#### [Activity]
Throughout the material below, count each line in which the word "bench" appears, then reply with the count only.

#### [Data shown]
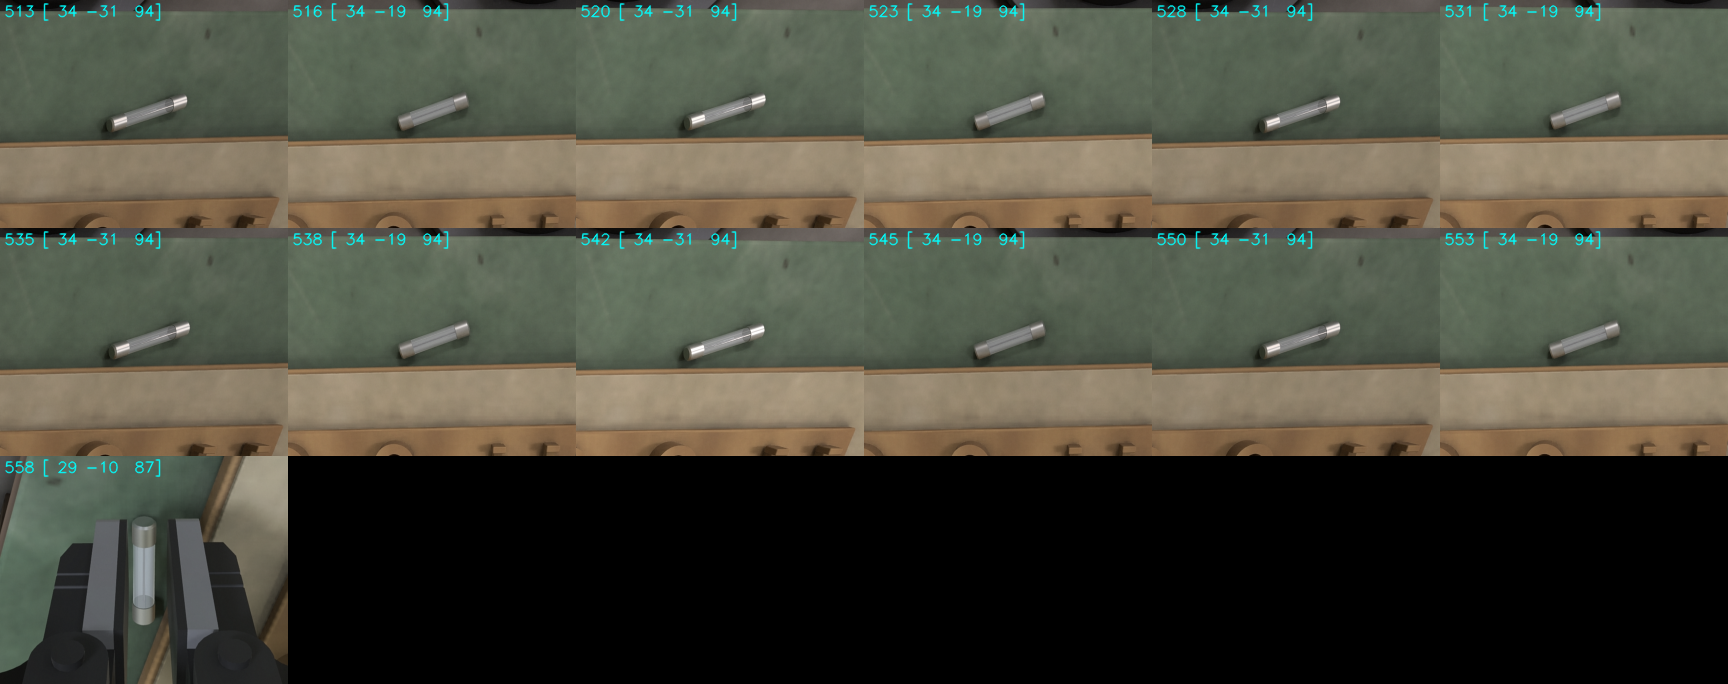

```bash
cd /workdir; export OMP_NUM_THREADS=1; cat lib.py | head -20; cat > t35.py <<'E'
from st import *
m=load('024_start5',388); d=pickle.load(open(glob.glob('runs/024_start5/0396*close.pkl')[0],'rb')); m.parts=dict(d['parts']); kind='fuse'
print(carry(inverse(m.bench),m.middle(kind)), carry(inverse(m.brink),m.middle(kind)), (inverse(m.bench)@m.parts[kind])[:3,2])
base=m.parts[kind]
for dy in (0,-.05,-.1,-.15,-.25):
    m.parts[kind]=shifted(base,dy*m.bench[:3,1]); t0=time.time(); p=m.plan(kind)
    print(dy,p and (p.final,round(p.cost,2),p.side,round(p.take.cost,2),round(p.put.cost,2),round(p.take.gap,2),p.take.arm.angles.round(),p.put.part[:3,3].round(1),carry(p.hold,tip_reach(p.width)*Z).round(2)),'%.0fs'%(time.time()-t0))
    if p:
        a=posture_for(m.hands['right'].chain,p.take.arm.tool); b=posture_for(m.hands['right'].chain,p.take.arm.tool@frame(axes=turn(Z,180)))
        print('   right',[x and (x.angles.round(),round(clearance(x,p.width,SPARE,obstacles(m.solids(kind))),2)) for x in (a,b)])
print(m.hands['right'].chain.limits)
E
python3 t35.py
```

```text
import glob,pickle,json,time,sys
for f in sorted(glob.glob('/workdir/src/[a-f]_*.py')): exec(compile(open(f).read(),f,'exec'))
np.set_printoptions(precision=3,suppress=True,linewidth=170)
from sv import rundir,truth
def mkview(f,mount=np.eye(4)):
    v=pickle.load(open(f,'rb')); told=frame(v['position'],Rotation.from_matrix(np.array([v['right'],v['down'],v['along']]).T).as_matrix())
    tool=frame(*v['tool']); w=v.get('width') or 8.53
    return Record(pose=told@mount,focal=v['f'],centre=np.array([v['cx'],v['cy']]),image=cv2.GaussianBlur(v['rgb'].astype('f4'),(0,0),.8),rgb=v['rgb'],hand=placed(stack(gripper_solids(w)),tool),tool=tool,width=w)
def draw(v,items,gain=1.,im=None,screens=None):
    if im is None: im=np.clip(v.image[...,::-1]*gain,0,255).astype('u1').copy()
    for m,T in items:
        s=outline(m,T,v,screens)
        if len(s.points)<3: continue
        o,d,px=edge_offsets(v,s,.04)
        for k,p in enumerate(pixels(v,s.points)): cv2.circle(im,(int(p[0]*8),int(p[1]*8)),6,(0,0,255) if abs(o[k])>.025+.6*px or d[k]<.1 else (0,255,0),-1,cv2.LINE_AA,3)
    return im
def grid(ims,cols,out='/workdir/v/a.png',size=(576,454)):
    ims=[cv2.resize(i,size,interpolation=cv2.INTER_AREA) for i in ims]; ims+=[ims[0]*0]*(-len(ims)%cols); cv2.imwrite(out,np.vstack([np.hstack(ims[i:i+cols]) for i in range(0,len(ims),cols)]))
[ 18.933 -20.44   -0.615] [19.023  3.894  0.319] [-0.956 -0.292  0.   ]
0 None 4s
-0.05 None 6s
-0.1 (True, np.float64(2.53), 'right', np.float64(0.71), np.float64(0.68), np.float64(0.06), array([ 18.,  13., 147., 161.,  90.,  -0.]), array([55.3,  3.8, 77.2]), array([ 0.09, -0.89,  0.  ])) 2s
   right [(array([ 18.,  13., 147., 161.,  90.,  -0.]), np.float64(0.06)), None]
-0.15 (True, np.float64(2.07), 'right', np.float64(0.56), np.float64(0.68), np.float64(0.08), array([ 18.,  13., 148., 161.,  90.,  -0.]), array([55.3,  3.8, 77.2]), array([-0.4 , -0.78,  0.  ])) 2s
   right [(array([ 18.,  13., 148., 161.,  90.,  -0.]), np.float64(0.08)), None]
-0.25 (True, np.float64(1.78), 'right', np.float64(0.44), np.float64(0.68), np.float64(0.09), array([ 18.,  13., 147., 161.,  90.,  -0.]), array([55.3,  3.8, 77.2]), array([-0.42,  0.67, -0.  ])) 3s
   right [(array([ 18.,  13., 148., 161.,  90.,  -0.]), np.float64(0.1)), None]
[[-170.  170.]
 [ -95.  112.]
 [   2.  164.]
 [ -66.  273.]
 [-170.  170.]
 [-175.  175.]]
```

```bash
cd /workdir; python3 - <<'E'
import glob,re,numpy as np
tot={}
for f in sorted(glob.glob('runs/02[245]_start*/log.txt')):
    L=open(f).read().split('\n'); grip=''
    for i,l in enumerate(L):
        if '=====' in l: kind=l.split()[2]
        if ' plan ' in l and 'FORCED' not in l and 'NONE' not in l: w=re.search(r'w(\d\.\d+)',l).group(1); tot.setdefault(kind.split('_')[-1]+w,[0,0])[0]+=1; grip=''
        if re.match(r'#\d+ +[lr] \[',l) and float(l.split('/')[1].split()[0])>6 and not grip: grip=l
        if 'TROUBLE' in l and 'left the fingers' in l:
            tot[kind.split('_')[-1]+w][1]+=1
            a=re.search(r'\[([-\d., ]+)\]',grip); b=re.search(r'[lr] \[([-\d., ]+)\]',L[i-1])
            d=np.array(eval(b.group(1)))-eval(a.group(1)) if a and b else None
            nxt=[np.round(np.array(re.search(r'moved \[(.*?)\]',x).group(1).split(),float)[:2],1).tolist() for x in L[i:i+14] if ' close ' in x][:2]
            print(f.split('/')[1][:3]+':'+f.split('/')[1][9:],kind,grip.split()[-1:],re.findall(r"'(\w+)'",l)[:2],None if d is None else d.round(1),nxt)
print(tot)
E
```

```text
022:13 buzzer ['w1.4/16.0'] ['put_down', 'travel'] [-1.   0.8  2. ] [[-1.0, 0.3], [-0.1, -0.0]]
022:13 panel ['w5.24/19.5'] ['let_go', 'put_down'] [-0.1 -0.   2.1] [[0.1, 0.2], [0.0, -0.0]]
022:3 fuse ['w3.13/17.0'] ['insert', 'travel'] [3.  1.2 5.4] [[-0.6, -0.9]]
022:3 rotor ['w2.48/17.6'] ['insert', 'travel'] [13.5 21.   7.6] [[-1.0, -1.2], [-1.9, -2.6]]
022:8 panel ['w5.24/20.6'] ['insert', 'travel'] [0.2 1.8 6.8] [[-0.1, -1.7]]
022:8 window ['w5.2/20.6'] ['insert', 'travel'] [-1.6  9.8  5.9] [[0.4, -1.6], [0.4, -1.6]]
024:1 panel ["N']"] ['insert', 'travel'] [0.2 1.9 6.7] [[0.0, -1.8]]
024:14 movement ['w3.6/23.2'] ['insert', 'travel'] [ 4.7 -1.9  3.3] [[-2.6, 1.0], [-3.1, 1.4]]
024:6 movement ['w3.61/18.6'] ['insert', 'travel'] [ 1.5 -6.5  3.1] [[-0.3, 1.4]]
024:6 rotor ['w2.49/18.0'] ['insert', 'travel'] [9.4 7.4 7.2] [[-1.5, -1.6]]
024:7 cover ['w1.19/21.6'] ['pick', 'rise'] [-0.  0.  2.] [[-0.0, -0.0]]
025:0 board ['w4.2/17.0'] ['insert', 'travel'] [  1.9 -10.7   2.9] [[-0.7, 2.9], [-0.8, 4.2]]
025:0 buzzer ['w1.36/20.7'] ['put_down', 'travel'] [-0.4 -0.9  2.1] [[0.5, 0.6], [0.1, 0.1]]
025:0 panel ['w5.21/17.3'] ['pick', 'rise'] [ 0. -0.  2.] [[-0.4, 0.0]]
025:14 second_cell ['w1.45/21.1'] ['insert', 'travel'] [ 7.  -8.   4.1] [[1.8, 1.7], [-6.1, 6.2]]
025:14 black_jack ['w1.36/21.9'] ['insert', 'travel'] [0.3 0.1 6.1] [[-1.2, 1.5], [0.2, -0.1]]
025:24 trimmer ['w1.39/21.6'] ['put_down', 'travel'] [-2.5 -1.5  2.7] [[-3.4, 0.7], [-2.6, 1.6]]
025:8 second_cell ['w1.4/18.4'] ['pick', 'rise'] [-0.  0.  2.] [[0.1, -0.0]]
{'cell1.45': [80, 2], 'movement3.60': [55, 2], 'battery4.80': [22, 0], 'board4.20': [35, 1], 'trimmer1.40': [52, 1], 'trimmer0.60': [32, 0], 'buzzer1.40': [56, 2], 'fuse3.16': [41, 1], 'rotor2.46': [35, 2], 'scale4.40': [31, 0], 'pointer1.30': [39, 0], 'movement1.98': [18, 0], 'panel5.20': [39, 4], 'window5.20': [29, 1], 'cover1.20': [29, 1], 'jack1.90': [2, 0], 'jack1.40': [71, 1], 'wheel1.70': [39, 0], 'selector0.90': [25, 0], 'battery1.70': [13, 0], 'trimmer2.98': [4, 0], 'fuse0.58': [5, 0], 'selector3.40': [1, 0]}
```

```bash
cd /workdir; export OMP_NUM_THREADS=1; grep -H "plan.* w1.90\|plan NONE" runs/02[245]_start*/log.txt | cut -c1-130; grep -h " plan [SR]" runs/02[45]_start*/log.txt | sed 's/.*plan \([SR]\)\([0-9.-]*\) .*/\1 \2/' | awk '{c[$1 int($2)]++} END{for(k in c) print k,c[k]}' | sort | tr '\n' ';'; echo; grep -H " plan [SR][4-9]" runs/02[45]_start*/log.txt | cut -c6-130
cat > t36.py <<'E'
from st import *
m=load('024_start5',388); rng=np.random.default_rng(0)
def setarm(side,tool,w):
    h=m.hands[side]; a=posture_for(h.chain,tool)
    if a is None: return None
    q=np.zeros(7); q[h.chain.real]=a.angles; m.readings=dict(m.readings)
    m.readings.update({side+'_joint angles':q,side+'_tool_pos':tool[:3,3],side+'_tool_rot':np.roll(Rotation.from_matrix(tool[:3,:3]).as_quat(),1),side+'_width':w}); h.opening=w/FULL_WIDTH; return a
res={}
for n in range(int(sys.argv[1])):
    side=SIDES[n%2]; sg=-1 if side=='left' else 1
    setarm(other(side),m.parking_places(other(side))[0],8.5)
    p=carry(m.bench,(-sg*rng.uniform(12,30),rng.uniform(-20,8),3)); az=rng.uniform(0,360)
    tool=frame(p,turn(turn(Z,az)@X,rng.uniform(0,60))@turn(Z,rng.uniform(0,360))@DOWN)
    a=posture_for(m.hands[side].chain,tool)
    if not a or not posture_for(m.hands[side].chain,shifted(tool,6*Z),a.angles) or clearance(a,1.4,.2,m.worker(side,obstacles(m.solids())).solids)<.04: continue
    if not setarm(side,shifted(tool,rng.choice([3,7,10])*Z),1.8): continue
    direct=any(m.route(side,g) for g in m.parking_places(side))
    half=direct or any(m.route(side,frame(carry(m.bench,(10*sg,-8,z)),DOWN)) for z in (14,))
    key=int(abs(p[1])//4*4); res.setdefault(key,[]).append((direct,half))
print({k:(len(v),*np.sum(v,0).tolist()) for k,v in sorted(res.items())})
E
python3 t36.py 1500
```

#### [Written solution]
4